Basically, the contention is that the statement which was
used against her where we’re arguing which was acquired without
having been told to expressly advise of her right to remain silent,
was the crux of the Commonwealth’s case against [Appellant].
. . . It’s not a discussion of we had a suppression, was the
Court right or wrong. The case law as to the statement being
given to the defendant of right to remain silent is very, very
specific, and constantly use the phrase must be expressly, and
given, something you can’t avoid by some other wording.

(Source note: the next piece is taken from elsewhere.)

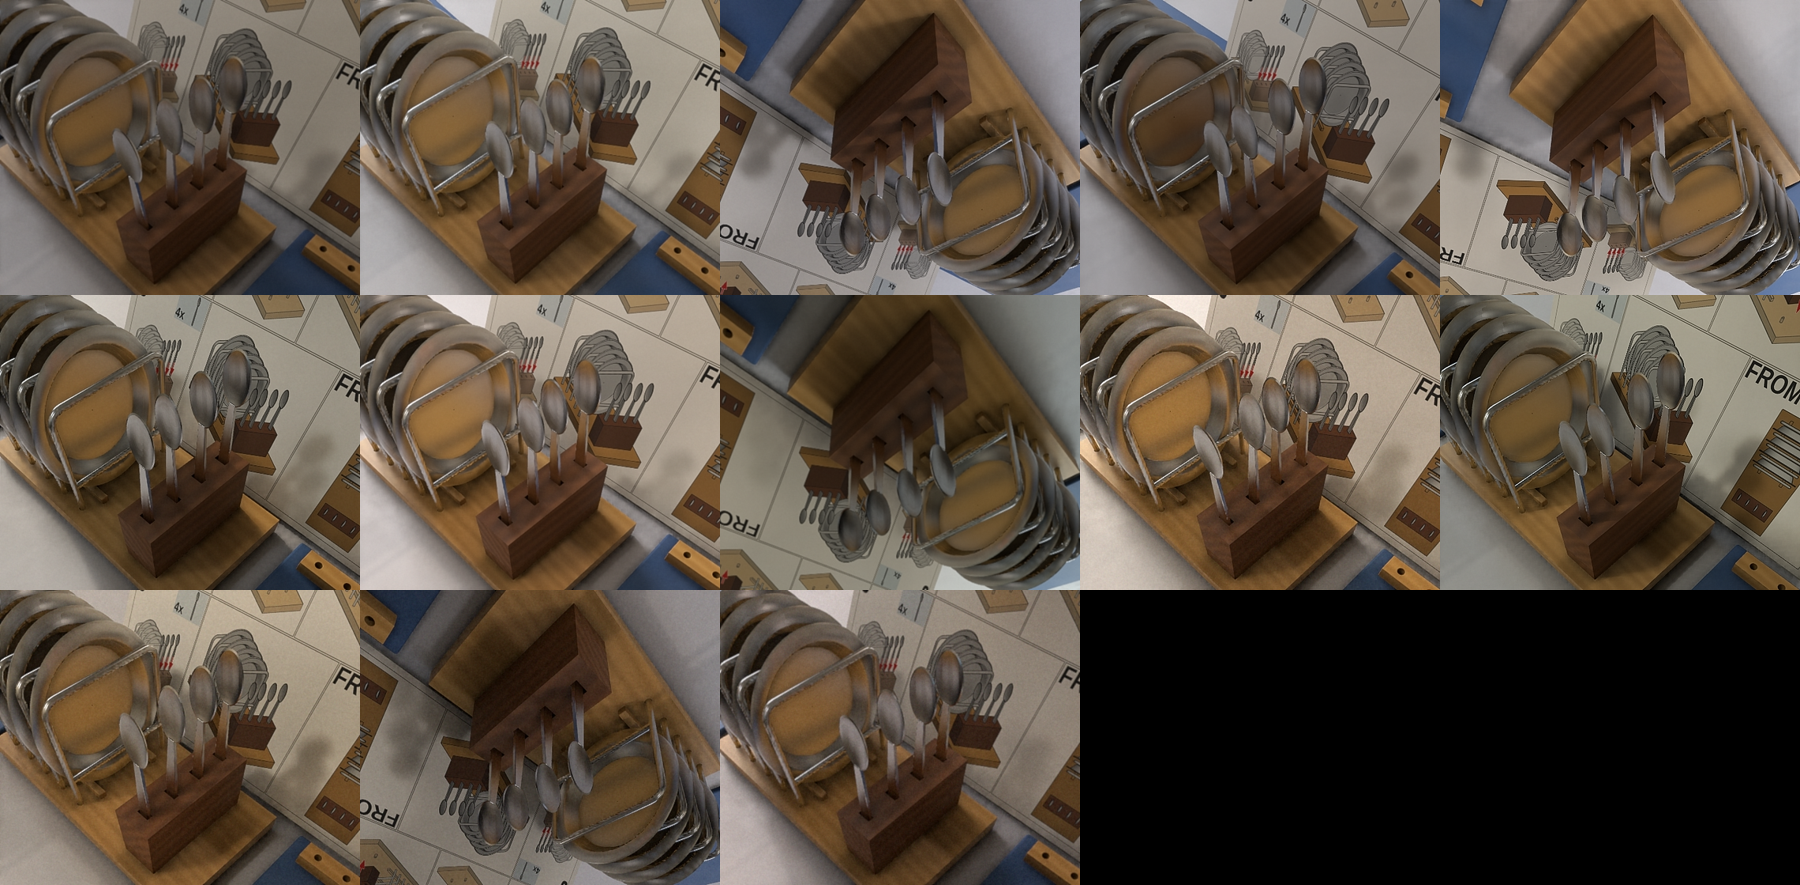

So with that in mind, and the fact that it would go to PCRA,
what would happen if we don’t do it today, most likely or not,
we’re going to file an appeal to the Superior Court, and go through
the Superior Court, they remand it back. Then you go back to the
Supreme Court, then [Appellant] gets a PCRA hearing. But the
facts remain the same. And, more likely than not, in a PCRA
hearing, where I believe it might come back to this Court to
determine if the trial attorney was effective or ineffective in not
suppressing this statement, basically, did he have a reasonable
reason for not suppressing the statement.
THE COURT: But, counsel, let me ask you this: You don’t
believe that the current state of the law in Pennsylvania
gives your client two bites at the PCRA apple on this issue;
do you?
[Attorney Gallen]: The second bite, no, because -- you bring
up my mention lapping of attorneys. One of the issues I saw, as
her new attorney, as I should, at least, bring it up, and if she
doesn’t want to waive it, it goes up, fine. I didn’t ignore it. But I
didn’t want to cause lapping because I was ineffective. So that
would be part of the discussion.
THE COURT: Have you discussed this all with [Appellant]?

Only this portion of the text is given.